Fresca o seca. La leña fresca se raja más fácil que la seca, así que raja justo después de serrar. Sobre eso escribimos más en top 5 mecheros de chimenea.

Preguntas frecuentes

Depende de tu volumen. Para astillas y troncos sueltos lo más cómodo es un soporte rajador manual: controlado, sin corriente, sin balanceo. Si procesas metros cúbicos de troncos, una máquina hidráulica es la única opción seria.

Hasta el diámetro que cabe en el anillo. En nuestro rajador de hierro fundido son unos 24 centímetros. Si el tronco es más grueso, córtalo primero a lo largo o usa una máquina.

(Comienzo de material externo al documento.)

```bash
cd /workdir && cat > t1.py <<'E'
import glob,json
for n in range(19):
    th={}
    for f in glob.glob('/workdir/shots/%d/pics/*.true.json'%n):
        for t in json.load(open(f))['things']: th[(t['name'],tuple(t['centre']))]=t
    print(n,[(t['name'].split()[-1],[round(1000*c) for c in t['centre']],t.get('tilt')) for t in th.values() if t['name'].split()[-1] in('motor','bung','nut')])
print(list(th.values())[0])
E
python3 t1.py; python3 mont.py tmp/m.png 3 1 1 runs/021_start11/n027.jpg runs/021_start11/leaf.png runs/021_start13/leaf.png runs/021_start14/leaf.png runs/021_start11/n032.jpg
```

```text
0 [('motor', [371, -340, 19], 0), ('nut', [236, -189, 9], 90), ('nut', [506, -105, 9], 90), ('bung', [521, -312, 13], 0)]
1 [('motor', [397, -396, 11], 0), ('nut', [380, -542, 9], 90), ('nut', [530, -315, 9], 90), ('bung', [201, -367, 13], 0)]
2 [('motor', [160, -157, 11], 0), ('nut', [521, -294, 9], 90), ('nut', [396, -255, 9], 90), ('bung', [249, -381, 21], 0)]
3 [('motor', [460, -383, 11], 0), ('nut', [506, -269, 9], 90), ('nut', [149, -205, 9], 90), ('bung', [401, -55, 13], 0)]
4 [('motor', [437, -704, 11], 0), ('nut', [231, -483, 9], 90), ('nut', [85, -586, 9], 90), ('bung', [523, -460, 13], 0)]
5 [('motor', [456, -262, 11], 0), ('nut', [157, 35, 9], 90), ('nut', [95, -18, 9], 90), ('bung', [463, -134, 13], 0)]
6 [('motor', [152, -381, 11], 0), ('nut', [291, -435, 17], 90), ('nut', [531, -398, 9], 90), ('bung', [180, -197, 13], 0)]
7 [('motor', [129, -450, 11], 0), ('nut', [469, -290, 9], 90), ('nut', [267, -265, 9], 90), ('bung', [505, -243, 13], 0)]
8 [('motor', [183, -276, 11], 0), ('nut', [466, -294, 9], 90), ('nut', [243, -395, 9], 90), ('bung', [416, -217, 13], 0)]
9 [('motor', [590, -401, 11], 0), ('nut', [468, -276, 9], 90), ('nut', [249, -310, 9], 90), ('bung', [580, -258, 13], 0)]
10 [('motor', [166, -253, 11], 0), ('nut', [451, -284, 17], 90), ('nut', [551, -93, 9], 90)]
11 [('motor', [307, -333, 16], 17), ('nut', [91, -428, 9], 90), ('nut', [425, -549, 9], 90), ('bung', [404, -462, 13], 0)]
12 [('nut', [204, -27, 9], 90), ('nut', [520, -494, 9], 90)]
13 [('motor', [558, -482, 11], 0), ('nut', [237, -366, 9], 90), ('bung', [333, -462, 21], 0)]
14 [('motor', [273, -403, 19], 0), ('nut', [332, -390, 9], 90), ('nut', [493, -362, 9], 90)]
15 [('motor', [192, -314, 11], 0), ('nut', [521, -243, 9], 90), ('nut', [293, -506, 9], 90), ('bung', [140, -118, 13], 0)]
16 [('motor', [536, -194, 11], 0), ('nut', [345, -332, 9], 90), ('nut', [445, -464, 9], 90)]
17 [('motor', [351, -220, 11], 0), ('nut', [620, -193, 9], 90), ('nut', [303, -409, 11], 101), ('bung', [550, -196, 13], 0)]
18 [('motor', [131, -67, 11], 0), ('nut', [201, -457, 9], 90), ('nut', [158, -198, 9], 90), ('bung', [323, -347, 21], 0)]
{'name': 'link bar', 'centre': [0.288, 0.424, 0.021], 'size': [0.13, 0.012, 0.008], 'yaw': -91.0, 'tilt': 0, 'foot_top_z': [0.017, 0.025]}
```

Por regla general sí. No hay balanceo, el tronco queda fijo en un anillo y la cuchilla ya está en su sitio. Así desaparece el golpe fallido, que con un hacha es el mayor riesgo. Los guantes siguen siendo sensatos contra astillas.

Fresca, o sea húmeda. Las fibras aún están sueltas y la leña se raja con menos fuerza. Además, la leña rajada seca mucho más rápido que un tronco entero, así que ganas dos veces.

De cuatro a seis toneladas bastan para leña normal de abedul o haya. El roble con nudos pide más, cuenta con ocho toneladas o más. Más tonelaje también significa una máquina más pesada y cara.

Nuestra conclusión

La mayoría de quienes buscan un rajador de leña no necesitan una máquina. Quieren hacer astillas y reducir unos troncos, y para eso el soporte de hierro fundido es más rápido y seguro que un hacha.

Si quemas tanto que piensas en metros cúbicos, compra una máquina hidráulica en una ferretería. Es otra compra, y no fingimos que nuestro rajador pueda con ese trabajo.